Unread postby Mega Zarak » Wed Nov 06, 2002 2:08 pm

According to Lu Meng's SGZ biography, Lu Meng proposed to Sun Quan that it would be better for Wu that Guan Yu was eliminated and Jing Zhou became part of Wu territory. He was skeptical about Guan Yu's trustworthiness and feared that Guan Yu might attack Wu one day if the latter was weak. Also, he saw the strategic advantage that Wu might have if Jing Zhou was controlled by Wu.

Sun Quan agreed with his plans and subsequently, when Guan Yu raided a Wu silo near the Xiang river for army supplies, Wu found the excuse to launch a sneak attack at Jing Zhou. With the lost of Jing Zhou, Shu's foundation had weakened considerably. Also, in the years to come, Wu had to bear the burden of defending Jing Zhou (different parts of Nan prefecture) from multiple incursions from Wei/Jin (as noted from the annotations and the actual SGZ biographies of Sun Quan, Lu Xun, Zhuge Jin, Zhu Ran, Lu Kang, etc.).

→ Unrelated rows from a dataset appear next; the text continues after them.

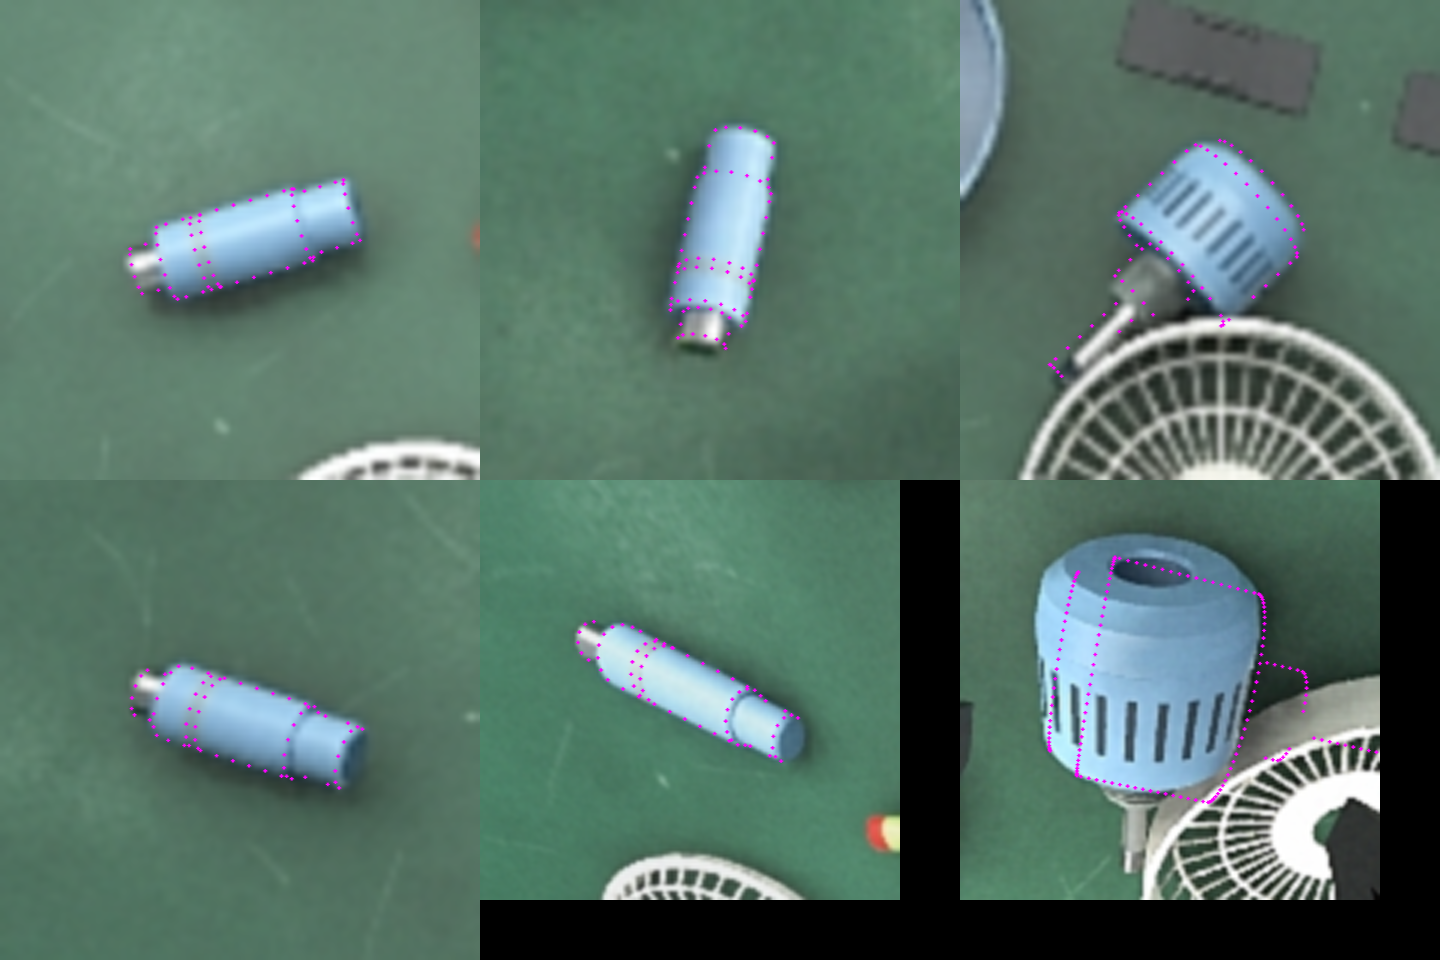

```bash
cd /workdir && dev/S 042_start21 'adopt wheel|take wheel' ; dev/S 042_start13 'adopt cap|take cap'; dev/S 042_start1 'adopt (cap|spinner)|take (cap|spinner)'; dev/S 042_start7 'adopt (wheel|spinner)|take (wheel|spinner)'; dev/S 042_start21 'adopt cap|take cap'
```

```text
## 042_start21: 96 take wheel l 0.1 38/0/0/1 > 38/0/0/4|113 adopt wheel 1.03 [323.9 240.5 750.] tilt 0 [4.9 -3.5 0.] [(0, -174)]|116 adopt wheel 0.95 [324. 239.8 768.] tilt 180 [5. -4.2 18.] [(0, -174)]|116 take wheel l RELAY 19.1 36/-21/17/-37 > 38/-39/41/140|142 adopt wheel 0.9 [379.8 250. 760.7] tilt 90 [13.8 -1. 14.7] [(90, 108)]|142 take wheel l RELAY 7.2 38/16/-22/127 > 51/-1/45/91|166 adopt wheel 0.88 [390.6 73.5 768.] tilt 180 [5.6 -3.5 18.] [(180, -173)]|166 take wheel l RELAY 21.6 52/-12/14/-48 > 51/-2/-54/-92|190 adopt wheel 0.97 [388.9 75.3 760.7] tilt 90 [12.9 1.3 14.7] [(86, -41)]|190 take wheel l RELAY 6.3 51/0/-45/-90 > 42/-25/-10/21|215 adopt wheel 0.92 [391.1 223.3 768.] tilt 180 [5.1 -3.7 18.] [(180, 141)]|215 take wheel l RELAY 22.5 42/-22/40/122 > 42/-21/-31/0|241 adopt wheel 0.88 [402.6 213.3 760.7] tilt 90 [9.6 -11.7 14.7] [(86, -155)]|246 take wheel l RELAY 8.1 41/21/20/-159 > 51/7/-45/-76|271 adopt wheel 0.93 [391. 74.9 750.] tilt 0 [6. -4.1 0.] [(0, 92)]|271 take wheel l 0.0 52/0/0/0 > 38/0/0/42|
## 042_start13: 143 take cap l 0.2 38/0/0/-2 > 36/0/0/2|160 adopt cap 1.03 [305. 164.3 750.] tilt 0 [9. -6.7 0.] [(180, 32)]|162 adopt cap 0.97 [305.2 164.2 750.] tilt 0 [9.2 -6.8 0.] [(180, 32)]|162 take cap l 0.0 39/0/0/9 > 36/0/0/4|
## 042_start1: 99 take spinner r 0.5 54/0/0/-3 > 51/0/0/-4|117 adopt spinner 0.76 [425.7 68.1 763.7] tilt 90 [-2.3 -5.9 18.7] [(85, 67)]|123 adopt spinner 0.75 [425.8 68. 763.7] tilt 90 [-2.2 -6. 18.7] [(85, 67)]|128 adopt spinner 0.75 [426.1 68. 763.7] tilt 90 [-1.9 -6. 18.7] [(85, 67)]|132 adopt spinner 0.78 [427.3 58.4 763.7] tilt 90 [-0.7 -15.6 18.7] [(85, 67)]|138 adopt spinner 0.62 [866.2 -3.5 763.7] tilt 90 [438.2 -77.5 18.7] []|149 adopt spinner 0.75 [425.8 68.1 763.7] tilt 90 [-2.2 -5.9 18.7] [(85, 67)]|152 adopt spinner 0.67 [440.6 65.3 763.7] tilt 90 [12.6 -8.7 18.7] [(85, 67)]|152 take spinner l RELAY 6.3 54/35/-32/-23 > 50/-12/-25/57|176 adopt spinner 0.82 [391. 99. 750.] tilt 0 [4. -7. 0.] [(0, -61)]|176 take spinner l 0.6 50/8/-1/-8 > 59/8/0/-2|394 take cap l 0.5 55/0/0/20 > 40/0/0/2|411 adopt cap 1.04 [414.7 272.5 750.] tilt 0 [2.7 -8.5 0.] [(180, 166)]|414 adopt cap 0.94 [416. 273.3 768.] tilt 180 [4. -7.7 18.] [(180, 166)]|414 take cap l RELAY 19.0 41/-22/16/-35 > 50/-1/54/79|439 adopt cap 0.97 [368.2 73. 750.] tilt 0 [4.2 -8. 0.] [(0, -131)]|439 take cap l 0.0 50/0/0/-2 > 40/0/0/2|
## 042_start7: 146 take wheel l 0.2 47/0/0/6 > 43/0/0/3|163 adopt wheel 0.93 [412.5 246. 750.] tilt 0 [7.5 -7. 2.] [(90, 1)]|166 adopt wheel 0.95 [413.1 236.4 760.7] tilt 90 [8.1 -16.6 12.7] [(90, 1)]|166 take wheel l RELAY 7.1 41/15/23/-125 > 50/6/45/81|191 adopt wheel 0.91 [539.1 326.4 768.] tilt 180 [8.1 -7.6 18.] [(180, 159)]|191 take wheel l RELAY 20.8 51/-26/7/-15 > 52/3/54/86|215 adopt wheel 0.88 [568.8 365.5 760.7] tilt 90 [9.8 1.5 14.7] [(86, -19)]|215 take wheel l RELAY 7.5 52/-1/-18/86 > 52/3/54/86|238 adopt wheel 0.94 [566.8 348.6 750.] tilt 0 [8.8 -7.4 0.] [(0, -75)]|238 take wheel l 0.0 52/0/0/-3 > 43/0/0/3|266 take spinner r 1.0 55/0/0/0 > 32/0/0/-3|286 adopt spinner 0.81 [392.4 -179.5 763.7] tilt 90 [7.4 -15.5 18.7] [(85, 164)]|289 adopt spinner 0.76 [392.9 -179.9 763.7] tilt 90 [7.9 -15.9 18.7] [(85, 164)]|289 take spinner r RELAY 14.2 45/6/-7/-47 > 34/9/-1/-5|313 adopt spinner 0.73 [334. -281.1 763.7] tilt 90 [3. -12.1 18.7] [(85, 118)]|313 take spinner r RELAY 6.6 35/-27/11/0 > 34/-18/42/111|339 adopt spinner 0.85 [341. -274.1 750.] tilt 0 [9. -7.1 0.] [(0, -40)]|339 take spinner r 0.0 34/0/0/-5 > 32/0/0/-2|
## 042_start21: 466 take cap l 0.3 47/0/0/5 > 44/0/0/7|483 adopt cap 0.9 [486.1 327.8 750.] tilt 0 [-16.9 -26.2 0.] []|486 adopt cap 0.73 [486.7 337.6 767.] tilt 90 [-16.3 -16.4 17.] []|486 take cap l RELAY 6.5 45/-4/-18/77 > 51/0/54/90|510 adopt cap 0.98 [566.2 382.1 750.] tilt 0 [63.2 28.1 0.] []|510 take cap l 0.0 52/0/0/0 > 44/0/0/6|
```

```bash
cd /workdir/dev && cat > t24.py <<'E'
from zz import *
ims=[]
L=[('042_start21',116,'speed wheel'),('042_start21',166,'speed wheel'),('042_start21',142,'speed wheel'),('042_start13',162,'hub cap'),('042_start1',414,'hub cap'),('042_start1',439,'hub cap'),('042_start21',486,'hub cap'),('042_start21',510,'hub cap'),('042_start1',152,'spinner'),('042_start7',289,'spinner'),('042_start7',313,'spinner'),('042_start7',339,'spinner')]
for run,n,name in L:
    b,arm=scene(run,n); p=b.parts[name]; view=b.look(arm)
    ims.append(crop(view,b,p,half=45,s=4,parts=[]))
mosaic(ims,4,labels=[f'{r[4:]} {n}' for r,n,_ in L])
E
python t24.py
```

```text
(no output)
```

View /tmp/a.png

All in all, as a result of Lu Meng's plan to assault Jing Zhou, the following consequences were suffered by the alliance:

i) Weakening of Shu
ii) Increasing the burden of Wu to defend against Wei/Jin
iii) Damage of diplomatic ties leading to the battle of Yi Ling with disastrous effects on Shu
iv) Shifting of initiatives at Jing Zhou region (i.e. Guan Yu had the initiative when he attacked Fan and Xiang Yang, though we do not know how he would fare if things have gone otherwise. After Jing Zhou changed hand, Wu was more on the defensive than offensive).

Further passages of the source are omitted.